Serve a vivere il prefigurare una tarda nascita del sole, esso non illumina ma sottolinea l’evidenza. Il sole che abbaglia e i pipistrelli che battono nei lampioni di montaliana memoria in questi versi assumono tonalità e spazialità ascendenti pur in una lirica decisamente circolare.
La stanza si ridefinisce infatti in luogo dell’evidenza, ma all’interno si amplia di rumori, colori, ritmi, pianure, pioggia, respiri, immaginazione. E mi sembra di aver trovato il bandolo per leggere queste liriche così complesse ed alte. Esse vivono e pulsano di una musica interna al campo semantico che mettono in scena e in esso dipingono e suonano. Il passaggio è coraggioso, sfrontato quasi.

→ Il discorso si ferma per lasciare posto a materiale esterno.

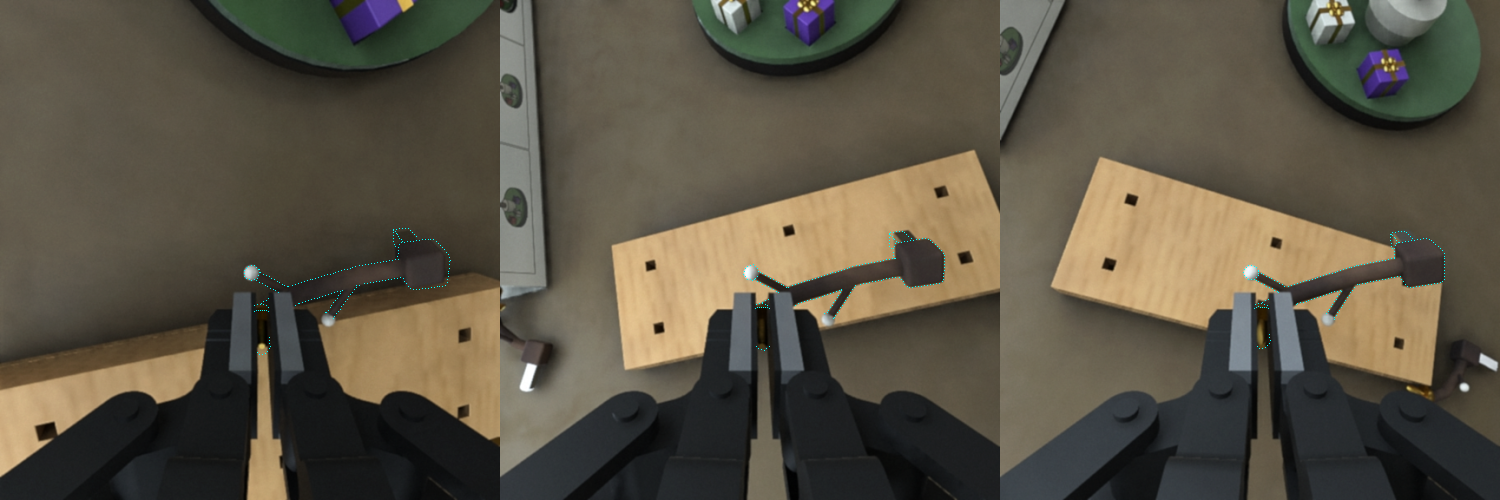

È così che il simbolismo realista della pittura di Hopper è tradotto dal poeta e si disegna in parole a lui consoni, che esplodono e trovano la forza nell’urlo e la quiete nella natura che lo accoglie. «Sono arrivato solo e svogliato il corpo maturo ed invecchiato / a guardare di costa il prossimo giorno che avanza / voglio dimenticare l’origine strana del viaggio / senza impronte recenti».

Il primo lungo verso connota nella rima martellante interna (arrivato-svogliato-invecchiato) un senso di sfinitezza del viaggio umano e «il giorno che avanza» (che, gozzanianamente, possiamo leggere come «il giorno che rimane») è un’aggiunta di inutilità strappata al calendario del tempo, la dimenticanza sembra sussistere come accompagnamento all’anestesia del dolore.

In una struttura aritmica come spesso è il cuore leggiamo anche abbandoni e tregue: «La città è vicina e distante un fiato non porta rabbia/ diffuso quel riflesso diamante/ di luna forse».
Dalla prigionia esistenziale arriva una meravigliosa e ampia figurazione del bacio «sotto il cerchio la ciglia nella guancia sulla bocca salata”; “ quel vento alzerà negli incroci le gonne/ alla più bella che asseconda il movimento dell’alito fresco e ride/ d’essere vista»; «dolcissimo e bello rimane solo sulla fronte il capello riccio»; «il rivolo sul collo della ragazza penetra pensiero pizzicore percettibile/ la lana dei seni».

La fisicità, percettibile nella silloge, sfuma in un orizzonte più lontano spesso ricucito sul dolore, ma che di esso fa poesia e parola accecata dal brivido delle assenze, di volanti attese, di fianco alla vita e nella vita, tangente al male di vivere ma dissetato da «respiri regolari come i fianchi di una gondola/ si muove lentamente».

Dal momento che ho avvertito il suo legame con la pittura di Hopper, altrettanto mi sento di collegare all’arte di Chagall le parole di pausa al dolore.

Forse il mondo è anche sogno dove appendere se stessi qualche volta, e dove l’ombra delle cinque dita può sembrare una carezza.